Elephant language of survival

Nowadays Researchers believe that migration is just one survival mechanism elephants have developed in response to poaching, conflict, urbanization, agriculture, and other pressures in Africa.

In 2016, one elephant made a treacherous 209 km journey over three weeks from the relative safety of Kenya to conflict-ridden Somalia, all under the cloak of darkness. Morgan, as the researchers called him, remained in Somalia for just a day and a half before turning back.

“We don’t know the precise reason for his migration into Somalia,” says Iain Douglas-Hamilton, founder of Save the Elephants (STE), a UK charity headquartered in Nairobi that conducts research on elephant behavior and ecology, “but we suspect it was to mate.”

“Moving by night was an extreme form of survival in a region where elephants are under threat from poaching,” adds Douglas-Hamilton. “He was the first elephant on record to visit in Somalia in 20 years.”

Inspired by the elephant’s journey, researchers at the University of Twente in the Netherlands worked with Save the Elephants to conduct a study last September on African elephant migratory patterns.

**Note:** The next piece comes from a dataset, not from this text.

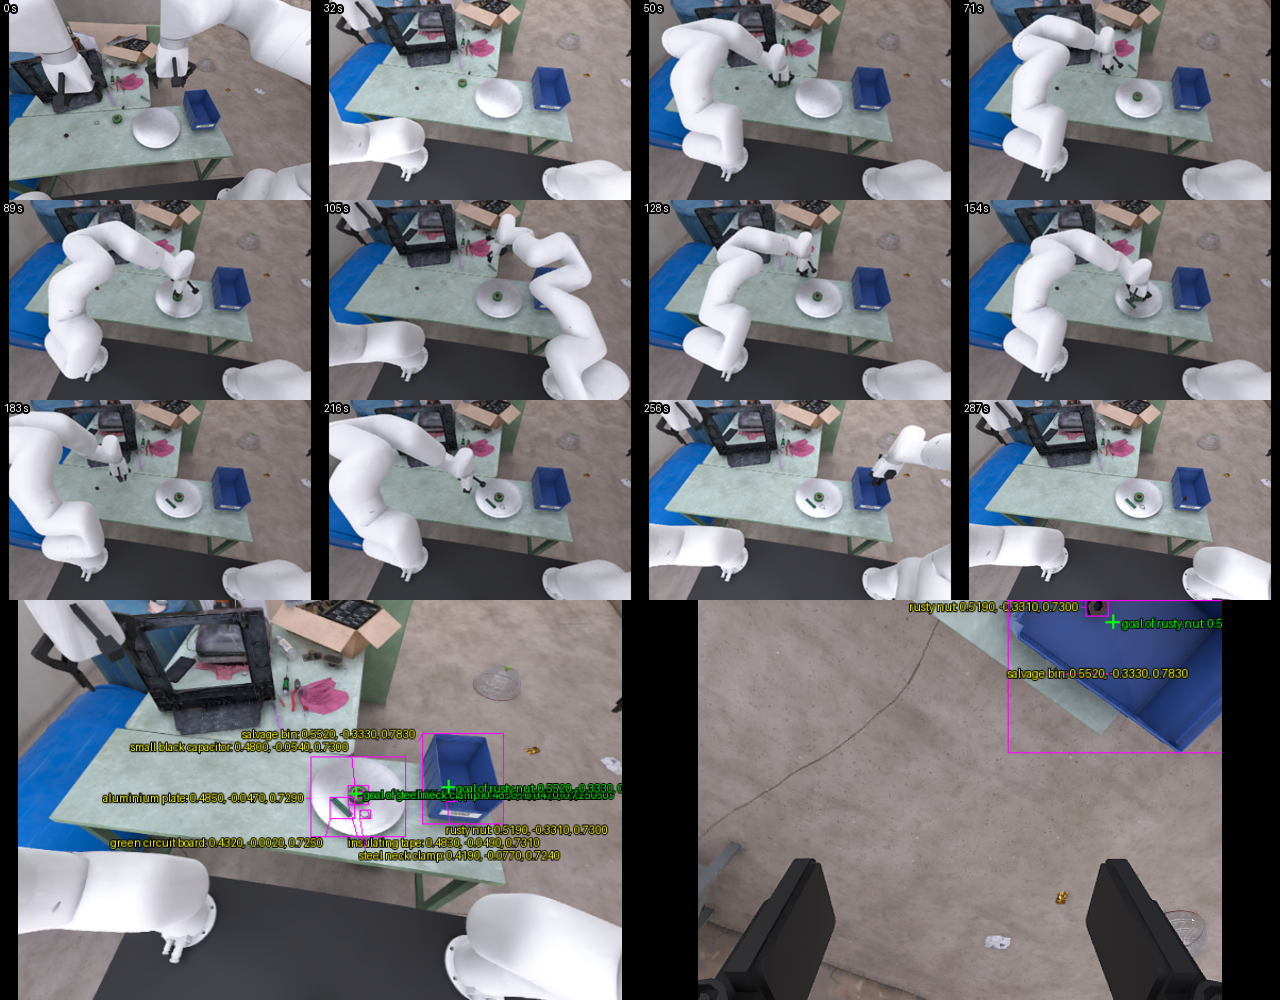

They found that some elephants in sub-Saharan Africa have started travelling at night to avoid the threat of poaching that usually occurs during the day.

Elephants also have developed sophisticated gestures, sounds, infrasound, and chemical secretions  to relay messages to one another for survival purposes. “Through various means, elephants can suggest that the group moves on, that they sense danger, or that they are in distress,” says Douglas-Hamilton.